Today is Wear TWLOHA day. I haven't posted about the organization TWLOHA much yet, other than to note a few quotes from the founder (and my personal hero) Jamie Tworkowski. I'm not sure why I haven't posted about it yet, other than the fact that it just hasn't really come up yet.
I love TWLOHA (To Write Love On Her Arms). For my readers that don't really know what that is, in a nut shell it is an organization that seeks to speak into the darkness of depression and to reach out to those dealing with self-mutilation and other similar addictions. It's an organization that I stand behind fully. I am passionate about their cause. If you want to know more about them, I'd encourage you to check out their website here.
TWLOHA is encouraging their supporters to wear TWLOHA apparel today in an attempt to open doors and make opportunities to spread their message today. They are encouraging people to tell their stories. TWLOHA is all about stories. They talk a lot about the fact that you are a living story and your story is important.
All of this is not to simply state my support for an organization that I love, but to segue into what I've been wanting to post about today: the concept of story. Stories fascinate me. Perhaps it is because I am a writer and have an incredible love for words, but the fact that I am a living story is so amazing to me. Every day of my life is a new page, and I just think that's so cool. I am a living story, and that means that I have something worth telling people.
A few weeks ago, someone spoke in chapel about stories. I loved the sermon and look back at my notes often. Something that he pointed out was about who we're allowing to write our stories. Who has the pen? Who is in control? I know that often times, I try to be the writer of my own story. I try to take control, and I always fail. I always screw it up. But I've found that when I release control and allow God to write my story, He is faithful. Psalm 139:16 says "All the days ordained for me were written in your book before one of them came to be." God has already written our stories. I just think that's so cool. God already has this incredible story written out for us, and we just have to walk in that story and let him take the pen.

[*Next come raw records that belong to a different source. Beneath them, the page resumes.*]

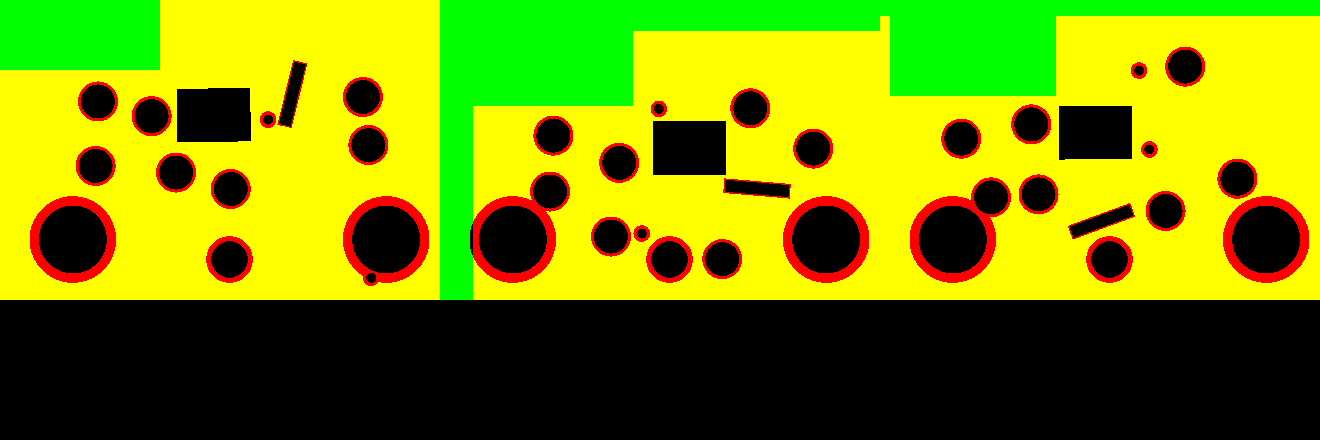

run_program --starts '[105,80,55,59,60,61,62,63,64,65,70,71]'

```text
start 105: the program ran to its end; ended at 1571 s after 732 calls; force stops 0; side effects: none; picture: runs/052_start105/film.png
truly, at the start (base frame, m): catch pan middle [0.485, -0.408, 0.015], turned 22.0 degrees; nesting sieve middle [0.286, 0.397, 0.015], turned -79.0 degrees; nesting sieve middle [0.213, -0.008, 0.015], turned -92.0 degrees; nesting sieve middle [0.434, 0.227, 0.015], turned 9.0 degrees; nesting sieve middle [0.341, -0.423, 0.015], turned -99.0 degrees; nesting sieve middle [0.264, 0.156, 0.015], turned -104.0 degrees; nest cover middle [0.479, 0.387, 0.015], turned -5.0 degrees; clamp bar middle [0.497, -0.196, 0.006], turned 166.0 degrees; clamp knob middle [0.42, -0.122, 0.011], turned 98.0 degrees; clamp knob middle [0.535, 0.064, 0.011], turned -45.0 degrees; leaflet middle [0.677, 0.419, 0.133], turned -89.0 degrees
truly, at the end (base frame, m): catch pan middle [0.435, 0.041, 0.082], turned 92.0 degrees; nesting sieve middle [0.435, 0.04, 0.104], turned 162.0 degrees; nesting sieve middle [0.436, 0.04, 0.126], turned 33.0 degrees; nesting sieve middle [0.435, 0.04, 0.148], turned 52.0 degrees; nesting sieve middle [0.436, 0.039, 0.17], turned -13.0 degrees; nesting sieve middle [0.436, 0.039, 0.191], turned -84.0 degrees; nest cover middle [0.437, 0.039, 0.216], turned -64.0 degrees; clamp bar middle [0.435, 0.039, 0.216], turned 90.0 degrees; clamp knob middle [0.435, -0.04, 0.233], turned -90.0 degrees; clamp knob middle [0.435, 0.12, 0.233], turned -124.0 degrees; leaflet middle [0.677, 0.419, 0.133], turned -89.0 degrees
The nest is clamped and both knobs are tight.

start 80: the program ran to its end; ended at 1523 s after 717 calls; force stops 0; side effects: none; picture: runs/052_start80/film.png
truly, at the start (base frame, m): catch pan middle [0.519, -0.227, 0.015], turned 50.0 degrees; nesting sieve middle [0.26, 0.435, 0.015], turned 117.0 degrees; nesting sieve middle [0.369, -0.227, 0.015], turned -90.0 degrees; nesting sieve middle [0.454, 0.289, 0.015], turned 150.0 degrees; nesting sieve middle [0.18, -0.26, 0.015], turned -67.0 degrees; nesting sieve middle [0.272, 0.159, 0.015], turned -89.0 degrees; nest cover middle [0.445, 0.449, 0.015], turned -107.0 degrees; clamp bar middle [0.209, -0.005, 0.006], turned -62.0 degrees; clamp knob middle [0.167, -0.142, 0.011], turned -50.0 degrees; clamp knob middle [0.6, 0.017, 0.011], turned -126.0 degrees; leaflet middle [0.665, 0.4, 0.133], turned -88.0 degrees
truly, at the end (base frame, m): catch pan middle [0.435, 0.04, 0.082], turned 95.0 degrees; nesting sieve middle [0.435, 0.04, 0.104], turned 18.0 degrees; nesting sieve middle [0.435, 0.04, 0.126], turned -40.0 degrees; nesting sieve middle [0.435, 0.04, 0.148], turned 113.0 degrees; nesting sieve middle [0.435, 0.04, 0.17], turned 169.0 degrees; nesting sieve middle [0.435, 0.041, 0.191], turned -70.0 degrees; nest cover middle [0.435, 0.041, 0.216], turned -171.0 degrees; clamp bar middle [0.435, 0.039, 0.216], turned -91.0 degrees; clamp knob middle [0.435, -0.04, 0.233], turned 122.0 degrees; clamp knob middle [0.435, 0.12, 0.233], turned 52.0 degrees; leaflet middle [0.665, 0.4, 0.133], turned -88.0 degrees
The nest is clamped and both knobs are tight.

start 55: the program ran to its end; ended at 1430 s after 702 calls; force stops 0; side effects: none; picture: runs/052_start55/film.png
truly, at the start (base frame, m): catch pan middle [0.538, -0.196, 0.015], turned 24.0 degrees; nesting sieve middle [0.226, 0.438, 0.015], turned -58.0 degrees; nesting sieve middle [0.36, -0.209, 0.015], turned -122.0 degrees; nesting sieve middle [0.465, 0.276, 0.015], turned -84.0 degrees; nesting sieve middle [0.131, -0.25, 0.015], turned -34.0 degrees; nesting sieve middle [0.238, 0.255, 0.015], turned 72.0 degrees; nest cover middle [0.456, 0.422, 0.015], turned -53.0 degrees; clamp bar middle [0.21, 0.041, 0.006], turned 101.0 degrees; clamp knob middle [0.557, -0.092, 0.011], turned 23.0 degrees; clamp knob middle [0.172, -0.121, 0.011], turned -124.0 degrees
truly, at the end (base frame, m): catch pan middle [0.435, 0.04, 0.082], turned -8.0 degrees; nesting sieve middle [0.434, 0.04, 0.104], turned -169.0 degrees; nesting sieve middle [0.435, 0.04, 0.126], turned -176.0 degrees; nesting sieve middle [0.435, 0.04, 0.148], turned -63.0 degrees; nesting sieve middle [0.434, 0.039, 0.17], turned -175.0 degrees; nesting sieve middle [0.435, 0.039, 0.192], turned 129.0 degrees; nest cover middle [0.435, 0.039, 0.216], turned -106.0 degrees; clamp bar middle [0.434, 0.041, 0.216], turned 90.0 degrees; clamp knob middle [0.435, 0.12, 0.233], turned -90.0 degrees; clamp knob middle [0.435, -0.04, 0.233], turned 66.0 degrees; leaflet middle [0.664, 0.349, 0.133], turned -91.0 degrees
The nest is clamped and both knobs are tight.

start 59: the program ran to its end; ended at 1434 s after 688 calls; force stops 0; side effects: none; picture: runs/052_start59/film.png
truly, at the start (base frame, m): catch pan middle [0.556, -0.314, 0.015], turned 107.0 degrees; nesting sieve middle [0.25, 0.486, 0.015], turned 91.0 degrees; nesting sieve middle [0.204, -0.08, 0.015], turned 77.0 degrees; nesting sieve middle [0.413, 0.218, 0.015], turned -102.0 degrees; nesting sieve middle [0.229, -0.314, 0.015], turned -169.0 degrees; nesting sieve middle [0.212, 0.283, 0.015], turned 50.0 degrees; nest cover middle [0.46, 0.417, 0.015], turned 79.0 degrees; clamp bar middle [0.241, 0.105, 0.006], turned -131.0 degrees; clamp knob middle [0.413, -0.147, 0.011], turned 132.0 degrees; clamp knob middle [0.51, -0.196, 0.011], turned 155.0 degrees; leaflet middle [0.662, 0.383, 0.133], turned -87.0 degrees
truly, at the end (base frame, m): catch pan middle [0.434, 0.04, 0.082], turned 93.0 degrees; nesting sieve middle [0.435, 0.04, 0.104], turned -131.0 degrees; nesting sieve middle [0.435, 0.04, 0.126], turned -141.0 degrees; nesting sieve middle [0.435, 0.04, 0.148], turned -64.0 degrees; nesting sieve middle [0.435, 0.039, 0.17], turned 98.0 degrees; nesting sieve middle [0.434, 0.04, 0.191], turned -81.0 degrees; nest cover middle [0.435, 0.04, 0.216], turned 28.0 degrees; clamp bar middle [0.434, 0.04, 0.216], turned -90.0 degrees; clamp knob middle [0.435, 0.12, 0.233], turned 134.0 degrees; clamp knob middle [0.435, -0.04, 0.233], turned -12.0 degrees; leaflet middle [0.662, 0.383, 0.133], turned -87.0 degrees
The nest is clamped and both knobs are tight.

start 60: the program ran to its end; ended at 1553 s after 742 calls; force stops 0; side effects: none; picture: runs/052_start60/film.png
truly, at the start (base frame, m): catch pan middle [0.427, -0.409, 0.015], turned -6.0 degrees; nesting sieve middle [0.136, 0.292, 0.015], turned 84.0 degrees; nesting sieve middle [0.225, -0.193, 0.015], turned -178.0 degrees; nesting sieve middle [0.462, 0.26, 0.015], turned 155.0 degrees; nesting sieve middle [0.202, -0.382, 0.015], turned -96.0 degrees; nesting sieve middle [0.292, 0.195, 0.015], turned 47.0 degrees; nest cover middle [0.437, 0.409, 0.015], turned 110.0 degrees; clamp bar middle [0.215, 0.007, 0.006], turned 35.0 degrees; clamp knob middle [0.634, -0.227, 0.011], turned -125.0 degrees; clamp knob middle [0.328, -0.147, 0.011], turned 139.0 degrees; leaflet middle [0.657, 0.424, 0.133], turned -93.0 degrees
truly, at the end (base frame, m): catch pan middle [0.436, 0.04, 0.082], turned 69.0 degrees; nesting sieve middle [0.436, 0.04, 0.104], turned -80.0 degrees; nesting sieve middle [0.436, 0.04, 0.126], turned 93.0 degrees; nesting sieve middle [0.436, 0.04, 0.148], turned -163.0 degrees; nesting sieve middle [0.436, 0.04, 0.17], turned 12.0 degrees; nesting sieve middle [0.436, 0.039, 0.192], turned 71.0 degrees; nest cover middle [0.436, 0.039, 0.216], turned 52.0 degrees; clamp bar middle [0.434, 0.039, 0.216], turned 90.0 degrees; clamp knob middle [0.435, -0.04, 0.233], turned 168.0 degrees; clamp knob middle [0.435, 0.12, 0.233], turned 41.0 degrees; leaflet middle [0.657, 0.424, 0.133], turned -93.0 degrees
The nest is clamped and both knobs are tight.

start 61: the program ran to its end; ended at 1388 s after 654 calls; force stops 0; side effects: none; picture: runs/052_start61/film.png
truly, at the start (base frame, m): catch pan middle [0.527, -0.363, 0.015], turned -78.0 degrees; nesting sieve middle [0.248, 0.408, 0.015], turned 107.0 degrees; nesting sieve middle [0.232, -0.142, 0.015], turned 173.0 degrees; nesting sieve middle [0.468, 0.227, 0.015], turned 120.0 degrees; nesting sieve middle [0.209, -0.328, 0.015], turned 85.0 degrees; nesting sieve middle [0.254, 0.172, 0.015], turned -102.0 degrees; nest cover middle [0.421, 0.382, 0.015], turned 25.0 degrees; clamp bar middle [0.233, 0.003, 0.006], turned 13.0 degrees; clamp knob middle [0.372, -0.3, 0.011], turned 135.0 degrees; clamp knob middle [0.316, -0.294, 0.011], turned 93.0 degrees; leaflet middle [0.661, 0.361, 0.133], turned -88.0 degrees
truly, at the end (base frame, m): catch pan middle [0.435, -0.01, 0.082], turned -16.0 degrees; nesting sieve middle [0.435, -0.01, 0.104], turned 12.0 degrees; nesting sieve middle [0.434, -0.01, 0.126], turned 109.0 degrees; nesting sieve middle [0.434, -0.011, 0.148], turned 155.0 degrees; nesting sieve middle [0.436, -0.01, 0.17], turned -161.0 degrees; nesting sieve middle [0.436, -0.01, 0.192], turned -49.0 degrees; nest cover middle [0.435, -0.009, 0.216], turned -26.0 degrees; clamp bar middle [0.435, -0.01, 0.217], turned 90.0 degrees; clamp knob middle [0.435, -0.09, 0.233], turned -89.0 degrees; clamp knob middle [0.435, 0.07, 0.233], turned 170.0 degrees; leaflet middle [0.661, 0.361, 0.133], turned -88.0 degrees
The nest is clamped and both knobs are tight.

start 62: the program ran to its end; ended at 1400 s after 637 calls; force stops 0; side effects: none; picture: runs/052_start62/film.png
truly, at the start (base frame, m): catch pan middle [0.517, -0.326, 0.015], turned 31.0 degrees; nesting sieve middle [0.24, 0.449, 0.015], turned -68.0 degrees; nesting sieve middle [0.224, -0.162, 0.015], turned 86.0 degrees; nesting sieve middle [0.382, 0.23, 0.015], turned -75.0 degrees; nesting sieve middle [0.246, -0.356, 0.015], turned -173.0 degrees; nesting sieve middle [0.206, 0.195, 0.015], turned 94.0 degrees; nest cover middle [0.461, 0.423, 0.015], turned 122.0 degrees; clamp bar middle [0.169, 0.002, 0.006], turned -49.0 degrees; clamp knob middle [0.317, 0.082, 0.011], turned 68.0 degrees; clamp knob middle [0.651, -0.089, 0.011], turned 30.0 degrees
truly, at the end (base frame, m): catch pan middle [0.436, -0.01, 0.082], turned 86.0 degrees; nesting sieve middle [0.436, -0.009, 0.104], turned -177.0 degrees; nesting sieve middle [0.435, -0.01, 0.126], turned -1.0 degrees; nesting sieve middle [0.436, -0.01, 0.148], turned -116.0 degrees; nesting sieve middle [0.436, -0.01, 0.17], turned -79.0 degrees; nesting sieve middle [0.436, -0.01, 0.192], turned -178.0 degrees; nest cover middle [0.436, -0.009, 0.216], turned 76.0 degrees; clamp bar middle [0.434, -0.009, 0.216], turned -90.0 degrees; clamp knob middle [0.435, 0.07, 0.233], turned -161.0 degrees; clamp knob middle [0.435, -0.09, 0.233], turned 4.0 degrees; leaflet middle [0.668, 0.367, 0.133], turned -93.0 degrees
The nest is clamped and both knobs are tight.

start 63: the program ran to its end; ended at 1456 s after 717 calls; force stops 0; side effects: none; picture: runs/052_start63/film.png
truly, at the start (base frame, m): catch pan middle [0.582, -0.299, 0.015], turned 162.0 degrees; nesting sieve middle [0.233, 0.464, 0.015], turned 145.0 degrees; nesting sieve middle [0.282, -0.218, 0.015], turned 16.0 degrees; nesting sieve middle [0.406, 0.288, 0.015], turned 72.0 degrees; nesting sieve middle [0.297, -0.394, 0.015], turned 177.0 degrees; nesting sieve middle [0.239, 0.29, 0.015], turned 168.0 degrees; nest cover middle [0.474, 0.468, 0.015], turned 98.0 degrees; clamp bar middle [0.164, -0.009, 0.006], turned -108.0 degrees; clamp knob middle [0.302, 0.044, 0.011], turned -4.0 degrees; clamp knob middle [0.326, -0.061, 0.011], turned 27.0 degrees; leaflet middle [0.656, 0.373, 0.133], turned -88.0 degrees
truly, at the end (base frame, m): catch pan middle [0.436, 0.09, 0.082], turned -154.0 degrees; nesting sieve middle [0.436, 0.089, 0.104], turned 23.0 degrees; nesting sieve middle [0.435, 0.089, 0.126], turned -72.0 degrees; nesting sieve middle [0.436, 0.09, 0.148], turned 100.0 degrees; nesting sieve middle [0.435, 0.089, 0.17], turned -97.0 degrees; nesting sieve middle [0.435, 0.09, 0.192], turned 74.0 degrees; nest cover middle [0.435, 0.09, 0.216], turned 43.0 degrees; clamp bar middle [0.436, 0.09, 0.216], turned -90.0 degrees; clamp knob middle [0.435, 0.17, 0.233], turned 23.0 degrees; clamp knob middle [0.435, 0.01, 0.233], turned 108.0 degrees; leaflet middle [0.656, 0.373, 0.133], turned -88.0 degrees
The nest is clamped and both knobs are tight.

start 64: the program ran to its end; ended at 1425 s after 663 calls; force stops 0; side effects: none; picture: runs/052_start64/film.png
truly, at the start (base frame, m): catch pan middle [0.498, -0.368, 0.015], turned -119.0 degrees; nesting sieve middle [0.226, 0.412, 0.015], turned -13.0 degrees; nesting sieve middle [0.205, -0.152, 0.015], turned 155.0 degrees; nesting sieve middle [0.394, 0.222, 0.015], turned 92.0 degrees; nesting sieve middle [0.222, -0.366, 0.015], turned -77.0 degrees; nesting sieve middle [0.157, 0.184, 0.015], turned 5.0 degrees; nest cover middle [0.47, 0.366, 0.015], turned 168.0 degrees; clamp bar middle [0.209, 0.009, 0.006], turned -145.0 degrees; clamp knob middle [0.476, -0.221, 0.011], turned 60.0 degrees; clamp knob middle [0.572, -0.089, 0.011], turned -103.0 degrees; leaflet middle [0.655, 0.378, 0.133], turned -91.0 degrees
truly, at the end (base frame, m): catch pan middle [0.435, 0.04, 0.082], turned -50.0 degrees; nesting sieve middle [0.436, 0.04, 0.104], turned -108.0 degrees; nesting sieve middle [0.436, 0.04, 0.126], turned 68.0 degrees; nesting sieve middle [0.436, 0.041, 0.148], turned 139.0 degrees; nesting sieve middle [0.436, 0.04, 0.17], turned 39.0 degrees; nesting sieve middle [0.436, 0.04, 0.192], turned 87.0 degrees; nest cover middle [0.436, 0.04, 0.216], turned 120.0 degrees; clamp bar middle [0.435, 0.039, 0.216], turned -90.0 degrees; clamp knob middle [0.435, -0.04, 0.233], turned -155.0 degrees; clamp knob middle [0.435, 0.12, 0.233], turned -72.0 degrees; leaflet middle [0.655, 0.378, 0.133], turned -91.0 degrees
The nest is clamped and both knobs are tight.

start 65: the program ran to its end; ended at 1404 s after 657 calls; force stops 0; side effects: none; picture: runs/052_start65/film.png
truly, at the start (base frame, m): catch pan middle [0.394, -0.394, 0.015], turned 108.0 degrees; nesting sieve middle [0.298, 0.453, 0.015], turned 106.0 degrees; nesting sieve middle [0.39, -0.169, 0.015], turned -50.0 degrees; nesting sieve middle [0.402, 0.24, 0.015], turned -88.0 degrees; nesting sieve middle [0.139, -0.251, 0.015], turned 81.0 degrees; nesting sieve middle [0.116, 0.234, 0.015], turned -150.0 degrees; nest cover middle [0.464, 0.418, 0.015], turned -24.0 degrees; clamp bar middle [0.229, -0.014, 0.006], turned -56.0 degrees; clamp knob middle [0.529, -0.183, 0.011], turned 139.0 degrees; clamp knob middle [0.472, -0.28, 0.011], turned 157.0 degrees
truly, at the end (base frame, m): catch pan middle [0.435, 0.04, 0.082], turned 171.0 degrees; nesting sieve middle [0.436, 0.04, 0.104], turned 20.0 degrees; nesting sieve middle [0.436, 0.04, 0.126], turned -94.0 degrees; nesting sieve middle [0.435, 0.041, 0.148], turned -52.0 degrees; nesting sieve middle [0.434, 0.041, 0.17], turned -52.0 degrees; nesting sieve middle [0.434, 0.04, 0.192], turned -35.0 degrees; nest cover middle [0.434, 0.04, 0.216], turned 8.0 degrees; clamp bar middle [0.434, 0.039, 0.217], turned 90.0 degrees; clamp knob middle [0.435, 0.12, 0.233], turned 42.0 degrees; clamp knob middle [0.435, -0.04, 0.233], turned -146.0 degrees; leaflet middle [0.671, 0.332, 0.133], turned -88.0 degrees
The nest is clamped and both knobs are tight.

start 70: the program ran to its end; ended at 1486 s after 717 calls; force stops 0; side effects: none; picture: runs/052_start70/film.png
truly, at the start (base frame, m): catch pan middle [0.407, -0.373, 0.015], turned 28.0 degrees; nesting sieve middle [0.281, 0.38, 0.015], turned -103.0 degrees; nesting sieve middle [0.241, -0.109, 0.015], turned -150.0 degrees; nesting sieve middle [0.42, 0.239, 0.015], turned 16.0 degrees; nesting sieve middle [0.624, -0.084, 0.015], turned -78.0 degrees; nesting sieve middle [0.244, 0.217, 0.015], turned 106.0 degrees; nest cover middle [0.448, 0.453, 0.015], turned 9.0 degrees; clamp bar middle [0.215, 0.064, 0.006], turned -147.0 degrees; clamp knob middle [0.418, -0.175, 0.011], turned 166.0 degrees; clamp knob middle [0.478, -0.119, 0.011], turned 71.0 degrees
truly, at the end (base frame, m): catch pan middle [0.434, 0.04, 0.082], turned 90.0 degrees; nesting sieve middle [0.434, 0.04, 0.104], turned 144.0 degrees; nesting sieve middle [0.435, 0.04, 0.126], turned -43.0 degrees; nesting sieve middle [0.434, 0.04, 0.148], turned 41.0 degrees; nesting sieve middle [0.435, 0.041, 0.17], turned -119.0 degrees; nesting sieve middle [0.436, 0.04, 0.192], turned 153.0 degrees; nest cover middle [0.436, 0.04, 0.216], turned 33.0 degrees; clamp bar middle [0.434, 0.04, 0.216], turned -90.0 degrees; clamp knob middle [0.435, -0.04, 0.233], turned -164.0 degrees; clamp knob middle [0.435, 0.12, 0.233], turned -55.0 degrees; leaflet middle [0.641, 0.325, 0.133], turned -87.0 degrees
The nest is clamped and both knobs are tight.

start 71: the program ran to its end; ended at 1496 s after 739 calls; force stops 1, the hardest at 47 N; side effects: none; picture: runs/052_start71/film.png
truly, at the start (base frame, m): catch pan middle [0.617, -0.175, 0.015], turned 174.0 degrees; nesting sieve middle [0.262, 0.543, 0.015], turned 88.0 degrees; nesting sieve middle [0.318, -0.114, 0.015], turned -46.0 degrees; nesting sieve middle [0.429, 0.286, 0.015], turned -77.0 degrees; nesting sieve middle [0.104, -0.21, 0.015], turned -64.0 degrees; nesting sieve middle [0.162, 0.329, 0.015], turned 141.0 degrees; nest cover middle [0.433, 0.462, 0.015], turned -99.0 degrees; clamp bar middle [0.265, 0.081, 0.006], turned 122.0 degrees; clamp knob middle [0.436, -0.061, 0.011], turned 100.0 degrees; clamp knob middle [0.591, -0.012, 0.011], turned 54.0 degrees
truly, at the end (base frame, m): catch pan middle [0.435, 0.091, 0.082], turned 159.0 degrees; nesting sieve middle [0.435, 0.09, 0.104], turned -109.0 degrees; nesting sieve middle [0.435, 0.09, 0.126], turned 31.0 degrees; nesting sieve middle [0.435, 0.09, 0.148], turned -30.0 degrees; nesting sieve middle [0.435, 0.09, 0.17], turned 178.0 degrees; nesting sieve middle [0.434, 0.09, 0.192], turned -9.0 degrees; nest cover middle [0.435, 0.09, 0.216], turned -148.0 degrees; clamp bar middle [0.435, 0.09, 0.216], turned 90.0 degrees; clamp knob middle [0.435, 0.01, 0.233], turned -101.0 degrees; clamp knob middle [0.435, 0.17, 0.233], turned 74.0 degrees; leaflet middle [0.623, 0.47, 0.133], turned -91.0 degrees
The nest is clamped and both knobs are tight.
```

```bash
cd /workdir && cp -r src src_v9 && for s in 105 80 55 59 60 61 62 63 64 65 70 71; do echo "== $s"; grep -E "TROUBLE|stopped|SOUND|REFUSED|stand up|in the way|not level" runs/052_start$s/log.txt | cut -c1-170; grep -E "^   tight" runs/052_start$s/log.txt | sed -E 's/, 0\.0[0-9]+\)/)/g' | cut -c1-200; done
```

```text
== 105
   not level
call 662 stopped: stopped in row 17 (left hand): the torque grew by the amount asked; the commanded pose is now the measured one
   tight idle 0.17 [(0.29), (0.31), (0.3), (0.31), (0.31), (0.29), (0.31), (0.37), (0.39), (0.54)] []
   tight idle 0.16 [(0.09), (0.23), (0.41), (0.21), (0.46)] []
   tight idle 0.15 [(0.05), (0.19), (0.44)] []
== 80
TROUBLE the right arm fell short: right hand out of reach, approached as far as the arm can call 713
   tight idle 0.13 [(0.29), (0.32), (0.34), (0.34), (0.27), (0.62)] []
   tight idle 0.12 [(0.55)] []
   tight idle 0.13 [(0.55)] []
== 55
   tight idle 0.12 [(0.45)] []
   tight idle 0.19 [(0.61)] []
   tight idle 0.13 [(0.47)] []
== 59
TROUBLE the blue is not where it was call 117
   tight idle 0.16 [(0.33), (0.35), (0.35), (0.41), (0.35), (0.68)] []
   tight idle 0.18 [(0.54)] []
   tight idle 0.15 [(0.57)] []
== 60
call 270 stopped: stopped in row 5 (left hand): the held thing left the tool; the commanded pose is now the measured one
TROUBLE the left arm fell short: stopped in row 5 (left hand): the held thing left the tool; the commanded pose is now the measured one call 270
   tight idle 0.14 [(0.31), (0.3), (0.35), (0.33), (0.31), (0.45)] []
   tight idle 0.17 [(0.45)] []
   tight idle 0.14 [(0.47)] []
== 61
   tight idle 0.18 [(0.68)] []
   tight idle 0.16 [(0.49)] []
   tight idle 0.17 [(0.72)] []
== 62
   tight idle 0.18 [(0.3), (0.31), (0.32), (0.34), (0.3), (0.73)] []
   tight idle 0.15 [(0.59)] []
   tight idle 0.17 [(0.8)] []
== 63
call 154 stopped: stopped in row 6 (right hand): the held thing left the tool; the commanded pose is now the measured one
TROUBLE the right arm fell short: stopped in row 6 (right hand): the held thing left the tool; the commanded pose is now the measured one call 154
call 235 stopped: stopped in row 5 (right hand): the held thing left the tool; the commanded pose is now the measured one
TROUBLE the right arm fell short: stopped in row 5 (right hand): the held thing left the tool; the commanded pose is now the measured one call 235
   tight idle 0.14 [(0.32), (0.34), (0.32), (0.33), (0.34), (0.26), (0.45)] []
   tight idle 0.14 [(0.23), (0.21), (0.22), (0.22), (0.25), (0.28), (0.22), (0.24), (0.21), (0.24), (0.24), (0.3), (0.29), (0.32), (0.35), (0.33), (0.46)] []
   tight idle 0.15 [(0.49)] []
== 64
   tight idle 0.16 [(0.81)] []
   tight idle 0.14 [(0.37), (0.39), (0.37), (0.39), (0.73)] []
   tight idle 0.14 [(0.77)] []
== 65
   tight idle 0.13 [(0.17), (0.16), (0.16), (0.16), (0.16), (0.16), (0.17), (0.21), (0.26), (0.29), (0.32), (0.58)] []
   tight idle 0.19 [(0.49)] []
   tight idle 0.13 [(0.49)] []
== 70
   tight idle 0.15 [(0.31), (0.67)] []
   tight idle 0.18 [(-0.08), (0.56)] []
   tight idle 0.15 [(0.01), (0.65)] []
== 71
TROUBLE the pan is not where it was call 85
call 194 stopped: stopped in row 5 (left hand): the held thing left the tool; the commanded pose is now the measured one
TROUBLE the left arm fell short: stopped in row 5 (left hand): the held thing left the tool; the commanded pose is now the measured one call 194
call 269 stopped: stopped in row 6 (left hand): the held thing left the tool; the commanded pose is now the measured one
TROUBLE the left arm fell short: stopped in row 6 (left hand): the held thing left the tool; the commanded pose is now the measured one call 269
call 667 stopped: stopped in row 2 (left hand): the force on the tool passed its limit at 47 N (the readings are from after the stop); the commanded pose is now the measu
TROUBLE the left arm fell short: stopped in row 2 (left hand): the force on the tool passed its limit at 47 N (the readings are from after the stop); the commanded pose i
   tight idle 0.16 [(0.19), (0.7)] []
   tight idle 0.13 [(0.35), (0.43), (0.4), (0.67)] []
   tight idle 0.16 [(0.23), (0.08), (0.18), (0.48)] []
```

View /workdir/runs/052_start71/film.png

One thing I've been praying over today as Wear TWLOHA day is Psalm 139:11-12. " If I say, 'Surely the darkness will hide me and the light become night around me,' even the darkness will not be dark to you; the night will shine like the day, for darkness is as light to you." I've been praying that stories will be told, that people would have the boldness to stand up with shaking knees and voices and tell their friends that they are currently, or have in the past, struggled with things like self-mutilation. I've been praying that through that, the hope of Christ would be revealed and darkness would be defeated. I've been praying against the strongholds of depression and addiction. I've been praying that lives would be changed and healed today.
I want to encourage you to tell your story. It is worth telling and you have been given it for a reason. No matter what mistakes you've made or things you've struggled with, God has a reason for your story. I believe that telling our stories will change others. I believe that that's why God gave us these stories. I believe that if we are not telling our stories we are not allowing God to work through the story He has given us.
I know it's hard to tell your story sometimes. It's hard to stand up and talk to someone that's struggling with something you've once struggled with and say that you've been there too. It's scary. It's not an easy thing to do, but I know we should. I know I should.
I don't freely tell my story. I don't just open up to everyone about what I've struggled with in the past. It's not something I usually share. But I've realized that I am robbing God of the ability to work through me when I refuse to tell the story He's given me. When I refuse to reach out to the girl downtown with scars up and down her arms and tell her that I know there is hope because I have personally been delivered from struggles with depression and self-mutilation, I am making my story useless. I went through those things for no reason if I don't use my story to reach others for Christ.
So today, I will tell my story. I will be vulnerable. And I will be very, very afraid. A lot of tears will be shed today, by me, and by many others in the world. But knowing that there are countless others out there wearing TWLOHA apparel and standing with me, speaking stories of hope and truth, makes it a little bit easier. Because others tell their stories, I will have the boldness to tell mine. Because Christ gave me this story, I will make Him known through it.